AUSTRALIAN LEISURE MARINE PTY LTD v FC of T

Members:
DR P McDermott R F D SM

Tribunal:
Administrative Appeals Tribunal, Brisbane

MEDIA NEUTRAL CITATION: [2010] AATA 620

Decision date: 20 August 2010

Dr P McDermott, RFD, Senior Member

Introduction

1. Australian Leisure Marine Pty Ltd seeks to claim additional input tax credits relating to GST on creditable importations. I give my reasons why I consider that the right of the applicant to claim those additional tax credits was extinguished by the operation of s 105-55(1) of Sch 1 to the Taxation Administration Act 1953 (Cth) ("the Act").

Background

2. There is no dispute concerning the facts that relate to this application. In the relevant tax periods the applicant carried on an enterprise which included the importation of goods into Australia. There is no doubt that the applicant made an error in calculating its entitlement to input tax credits which were claimed in its original Activity Statements. The applicant first became aware of this error in 2005 when their accountant advised that there was plenty of time to remedy the situation. It was, however, not until 6 August 2009, when the applicant lodged revised Activity Statements for the relevant tax periods increasing its claims for input tax credits on creditable importations from $640,289 to $746,602[1] Respondent's Statement of Facts, Issues and Contentions .

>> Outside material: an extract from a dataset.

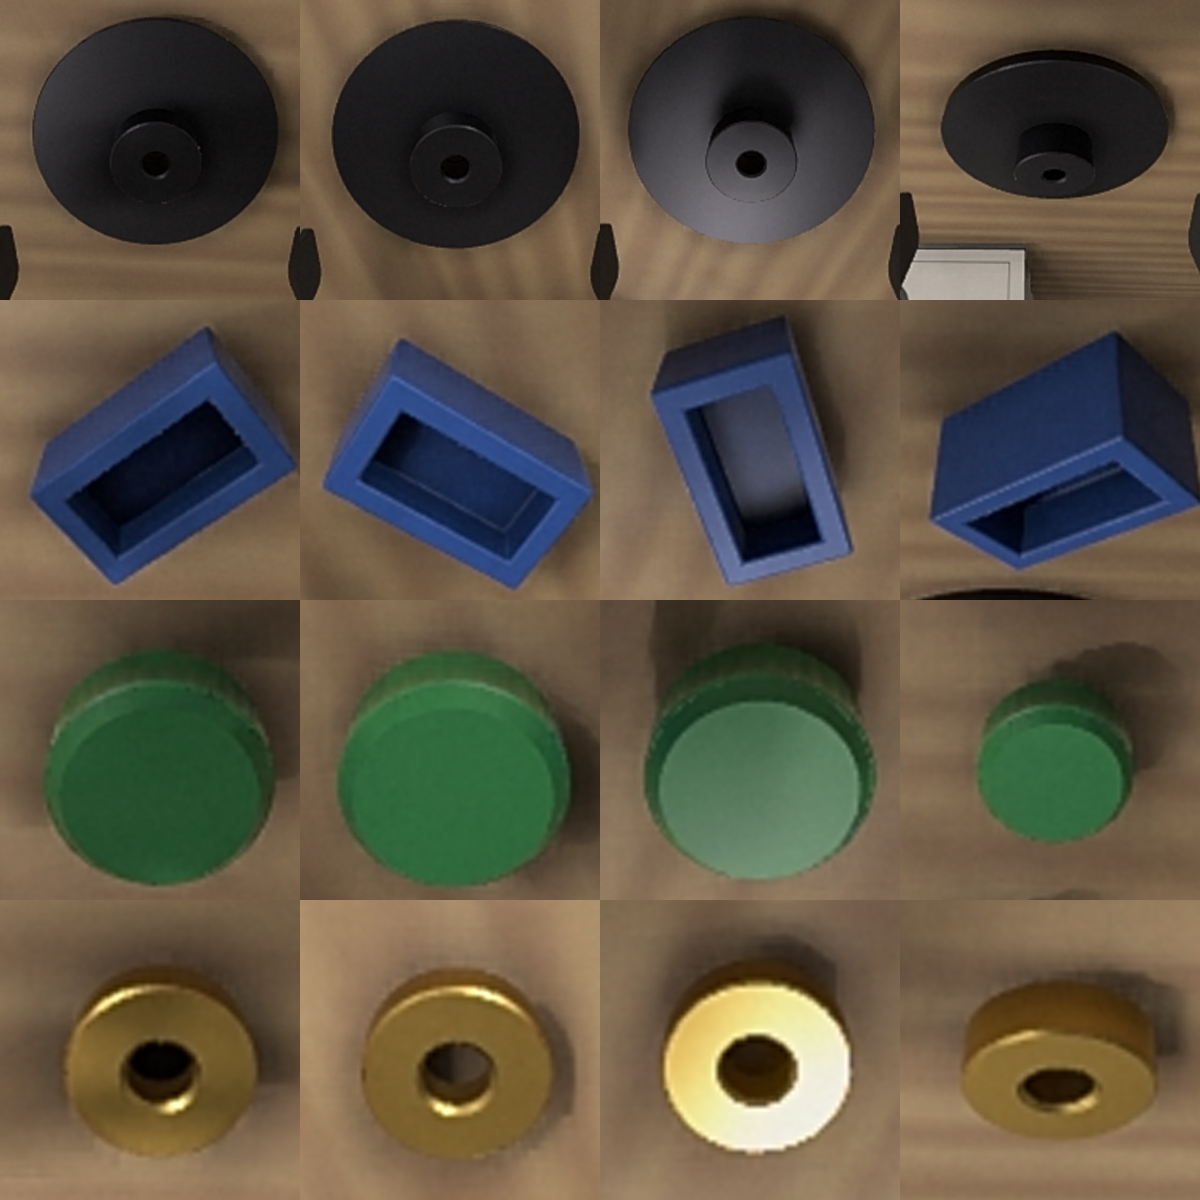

3. On 21 September 2009, the Commissioner of Taxation ("the Commissioner") made a Notice of Assessments of the net amounts for the quarterly tax periods for the tax periods from 1 July 2002 to 30 June 2005. The Commissioner has ruled that the applicant was not entitled to the additional input tax credits because of the operation of s 105-55(1) of Schedule 1 to the Act.

4. On 20 November 2009, the applicant lodged an objection to the notice of assessments. The Commissioner has not taken exception to certain aspects of the objection of the applicant. In my view, this is an appropriate course of action. On 2 December 2009, the Commissioner made a decision which disallowed the objection.

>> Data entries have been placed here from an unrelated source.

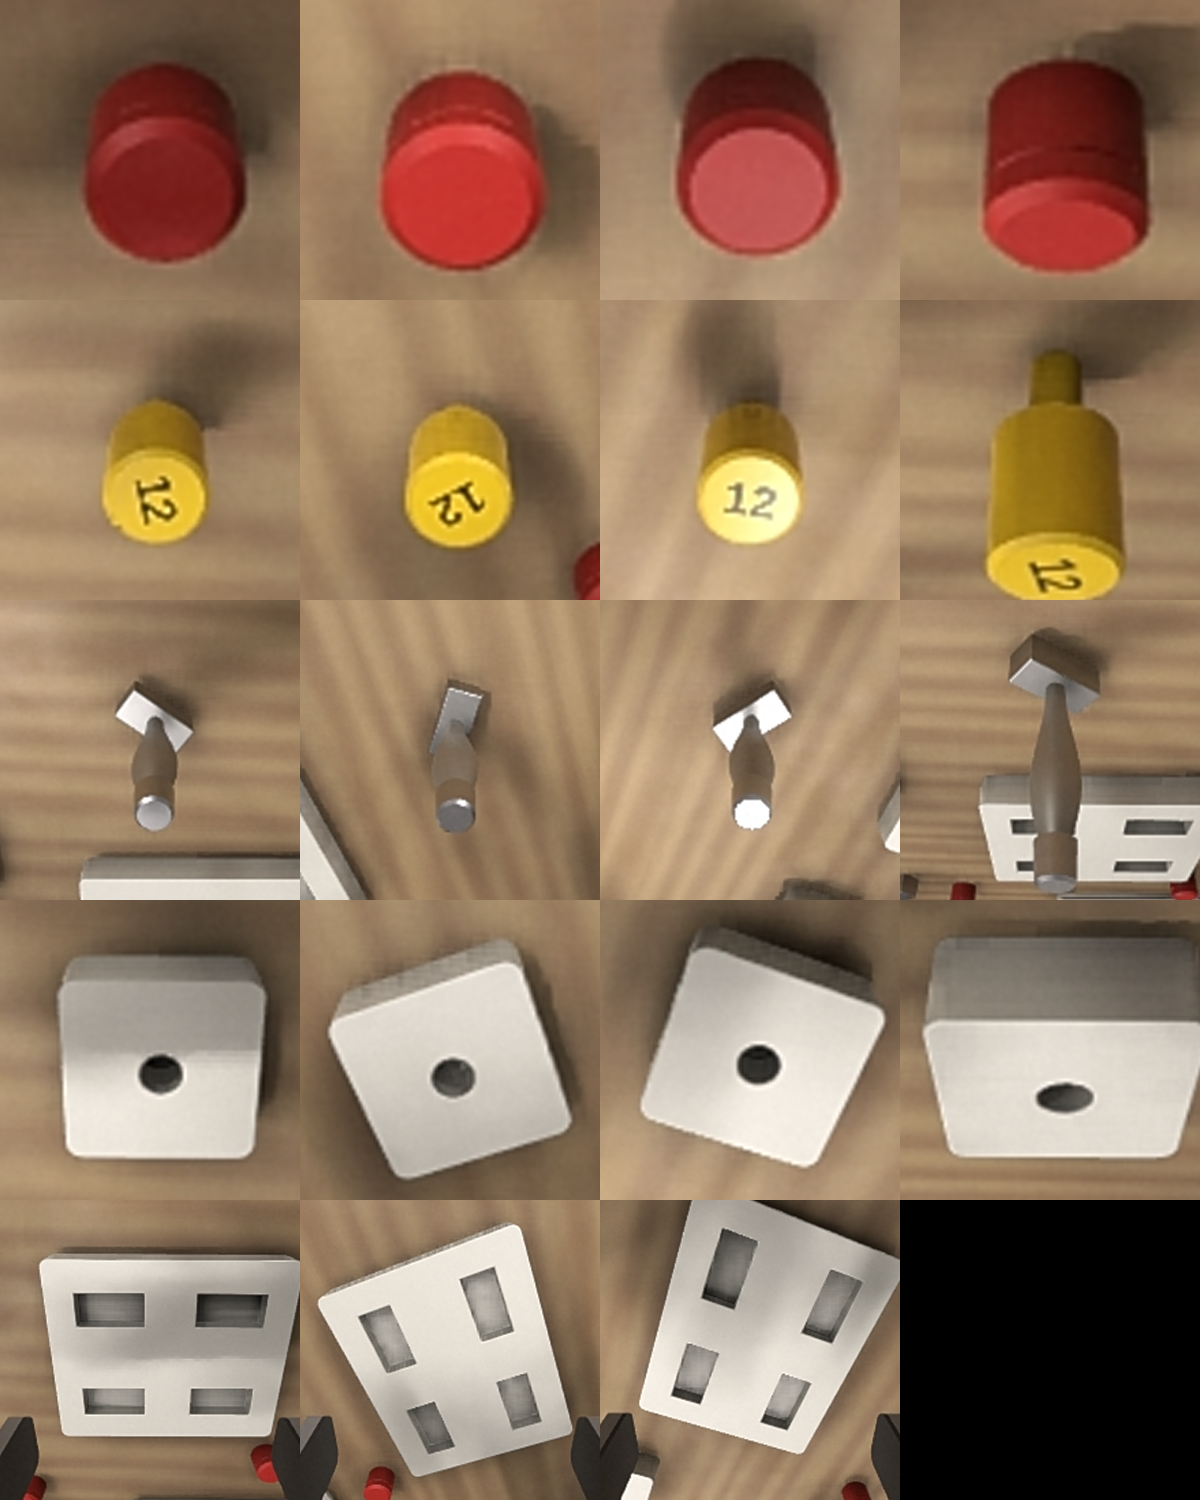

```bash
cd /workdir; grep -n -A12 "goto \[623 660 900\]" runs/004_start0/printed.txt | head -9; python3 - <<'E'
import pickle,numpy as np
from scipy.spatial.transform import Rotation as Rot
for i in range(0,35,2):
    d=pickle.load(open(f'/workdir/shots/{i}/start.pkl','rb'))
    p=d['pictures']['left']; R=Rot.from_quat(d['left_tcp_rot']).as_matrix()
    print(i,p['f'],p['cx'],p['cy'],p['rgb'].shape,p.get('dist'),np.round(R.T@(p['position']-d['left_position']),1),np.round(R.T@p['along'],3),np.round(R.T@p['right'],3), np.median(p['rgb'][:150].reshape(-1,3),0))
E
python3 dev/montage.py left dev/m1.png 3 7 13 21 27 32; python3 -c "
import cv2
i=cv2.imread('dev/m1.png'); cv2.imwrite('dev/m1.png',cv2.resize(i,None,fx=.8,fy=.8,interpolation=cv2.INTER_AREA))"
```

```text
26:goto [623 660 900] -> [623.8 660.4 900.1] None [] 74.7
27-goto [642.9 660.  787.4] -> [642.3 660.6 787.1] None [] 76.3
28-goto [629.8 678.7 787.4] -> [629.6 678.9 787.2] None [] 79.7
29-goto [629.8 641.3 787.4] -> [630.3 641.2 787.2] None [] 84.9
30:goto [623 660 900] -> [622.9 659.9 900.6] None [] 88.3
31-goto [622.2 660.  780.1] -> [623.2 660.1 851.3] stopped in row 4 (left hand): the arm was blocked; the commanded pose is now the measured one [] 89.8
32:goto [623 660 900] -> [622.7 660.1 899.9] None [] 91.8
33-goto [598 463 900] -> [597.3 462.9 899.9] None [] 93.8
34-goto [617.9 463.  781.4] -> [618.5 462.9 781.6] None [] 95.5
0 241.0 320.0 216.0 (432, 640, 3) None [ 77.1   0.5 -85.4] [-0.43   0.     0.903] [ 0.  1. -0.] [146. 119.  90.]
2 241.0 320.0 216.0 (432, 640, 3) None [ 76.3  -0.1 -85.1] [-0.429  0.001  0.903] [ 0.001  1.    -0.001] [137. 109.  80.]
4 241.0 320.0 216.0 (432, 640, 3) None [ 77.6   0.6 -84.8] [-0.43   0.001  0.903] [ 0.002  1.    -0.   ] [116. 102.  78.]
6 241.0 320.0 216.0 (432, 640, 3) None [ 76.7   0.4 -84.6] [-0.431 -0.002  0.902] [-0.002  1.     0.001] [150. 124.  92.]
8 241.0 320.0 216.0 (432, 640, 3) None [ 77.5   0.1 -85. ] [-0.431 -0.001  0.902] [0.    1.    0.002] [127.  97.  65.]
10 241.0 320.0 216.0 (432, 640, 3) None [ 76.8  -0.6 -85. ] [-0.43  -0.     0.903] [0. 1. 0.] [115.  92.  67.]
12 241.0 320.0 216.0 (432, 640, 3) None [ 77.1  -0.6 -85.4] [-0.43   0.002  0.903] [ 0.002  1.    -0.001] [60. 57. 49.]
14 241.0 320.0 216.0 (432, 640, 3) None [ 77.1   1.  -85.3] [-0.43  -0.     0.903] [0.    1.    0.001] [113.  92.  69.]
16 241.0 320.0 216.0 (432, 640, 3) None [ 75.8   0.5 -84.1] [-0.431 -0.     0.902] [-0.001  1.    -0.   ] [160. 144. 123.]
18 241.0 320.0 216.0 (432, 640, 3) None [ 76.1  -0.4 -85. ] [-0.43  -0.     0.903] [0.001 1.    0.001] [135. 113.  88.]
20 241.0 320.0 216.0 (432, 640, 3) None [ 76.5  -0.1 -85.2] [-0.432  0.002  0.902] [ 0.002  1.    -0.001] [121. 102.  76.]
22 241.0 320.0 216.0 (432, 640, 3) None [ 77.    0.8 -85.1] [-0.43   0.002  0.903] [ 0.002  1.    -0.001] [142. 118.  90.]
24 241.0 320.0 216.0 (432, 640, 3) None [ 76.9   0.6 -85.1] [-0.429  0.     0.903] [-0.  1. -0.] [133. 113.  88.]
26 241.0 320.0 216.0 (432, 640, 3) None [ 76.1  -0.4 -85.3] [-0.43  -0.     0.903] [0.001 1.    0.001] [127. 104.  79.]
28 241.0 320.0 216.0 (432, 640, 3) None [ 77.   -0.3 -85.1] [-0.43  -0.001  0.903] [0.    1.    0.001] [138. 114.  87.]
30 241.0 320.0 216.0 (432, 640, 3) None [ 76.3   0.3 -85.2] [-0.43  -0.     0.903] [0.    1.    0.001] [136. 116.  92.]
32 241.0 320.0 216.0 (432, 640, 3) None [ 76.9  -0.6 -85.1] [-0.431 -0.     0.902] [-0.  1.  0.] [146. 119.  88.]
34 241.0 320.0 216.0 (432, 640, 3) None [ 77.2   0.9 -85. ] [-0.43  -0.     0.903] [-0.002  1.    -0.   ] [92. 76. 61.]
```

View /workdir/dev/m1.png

5. The applicant has made an application in this Tribunal to review the decision of the Commissioner.

Creditable importations

6. The last creditable importations that are under consideration occurred on 13 May 2005[2] ST2/124 , 8 June 2005[3] ST3/136 , 22 June 2005[4] ST4/147 and 11 July 2005.[5] ST5/159 Entry forms of Customs show the dates that GST was paid for the last four importations as being 19 May 2005[6] ST2/123 , 8 June 2005[7] ST3/135 , 28 June 2005[8] ST4/146 and 12 July 2005[9] ST5/158 respectively. Apart from the latter importation for which GST was paid on 12 July 2005 and which is attributable to the tax period ending on 30 September 2005, the input tax credits are attributable to the relevant tax periods.

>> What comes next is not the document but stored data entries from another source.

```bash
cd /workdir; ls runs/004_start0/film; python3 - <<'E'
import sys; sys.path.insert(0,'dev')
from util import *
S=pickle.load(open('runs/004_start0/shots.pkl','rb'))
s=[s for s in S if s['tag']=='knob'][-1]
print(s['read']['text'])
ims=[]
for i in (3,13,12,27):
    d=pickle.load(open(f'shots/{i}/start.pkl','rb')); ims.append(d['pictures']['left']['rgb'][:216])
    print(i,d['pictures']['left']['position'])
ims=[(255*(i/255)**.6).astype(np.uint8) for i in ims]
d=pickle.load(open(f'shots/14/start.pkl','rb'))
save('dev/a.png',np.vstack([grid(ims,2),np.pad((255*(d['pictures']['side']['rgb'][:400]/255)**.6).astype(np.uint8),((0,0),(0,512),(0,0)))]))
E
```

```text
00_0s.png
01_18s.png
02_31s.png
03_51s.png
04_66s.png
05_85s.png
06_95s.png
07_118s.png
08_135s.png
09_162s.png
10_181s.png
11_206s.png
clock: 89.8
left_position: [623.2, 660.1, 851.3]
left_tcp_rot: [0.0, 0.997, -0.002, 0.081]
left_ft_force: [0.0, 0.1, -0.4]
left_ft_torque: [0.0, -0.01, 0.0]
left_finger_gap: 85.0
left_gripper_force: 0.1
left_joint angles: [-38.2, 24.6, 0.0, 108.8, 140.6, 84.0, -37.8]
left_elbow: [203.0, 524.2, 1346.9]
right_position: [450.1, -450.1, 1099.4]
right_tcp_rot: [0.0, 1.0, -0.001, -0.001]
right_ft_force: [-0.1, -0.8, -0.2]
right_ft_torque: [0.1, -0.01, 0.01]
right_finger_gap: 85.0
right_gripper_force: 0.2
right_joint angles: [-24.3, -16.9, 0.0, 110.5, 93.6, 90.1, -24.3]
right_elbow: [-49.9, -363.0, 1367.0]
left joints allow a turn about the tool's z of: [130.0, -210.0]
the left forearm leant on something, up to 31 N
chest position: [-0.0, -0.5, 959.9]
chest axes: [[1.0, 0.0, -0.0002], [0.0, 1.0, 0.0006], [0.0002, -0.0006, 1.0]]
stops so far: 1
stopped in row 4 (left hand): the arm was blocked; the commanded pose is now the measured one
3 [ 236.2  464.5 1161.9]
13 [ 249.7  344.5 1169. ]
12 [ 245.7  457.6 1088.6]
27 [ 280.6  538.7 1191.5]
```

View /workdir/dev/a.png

7. This latter importation was not attributable to the tax periods covered by the objection and will not be the subject of this decision. However, as notification of the additional input tax credits was made within four years of the tax period ending on 30 September 2005, the Commissioner will in due course examine the allowance of the additional input tax credits for the latter importation.

Relevant legislation

8. It may be helpful to the appellant, who was not legally represented at the hearing of this application, if I explain that the liability to pay GST does not depend upon an assessment of the Commissioner. Rather GST is imposed upon an entity that makes a taxable supply or taxable importation by the force of s 9-40 of A New Tax System (Goods and Services Tax) Act 1999 (Cth). That Act also imposes an obligation on that entity to regularly account to the Commissioner, usually on a monthly or quarterly basis, by ascertaining the net amount (s 17-5) by offsetting entitlements to input tax credits against GST payable.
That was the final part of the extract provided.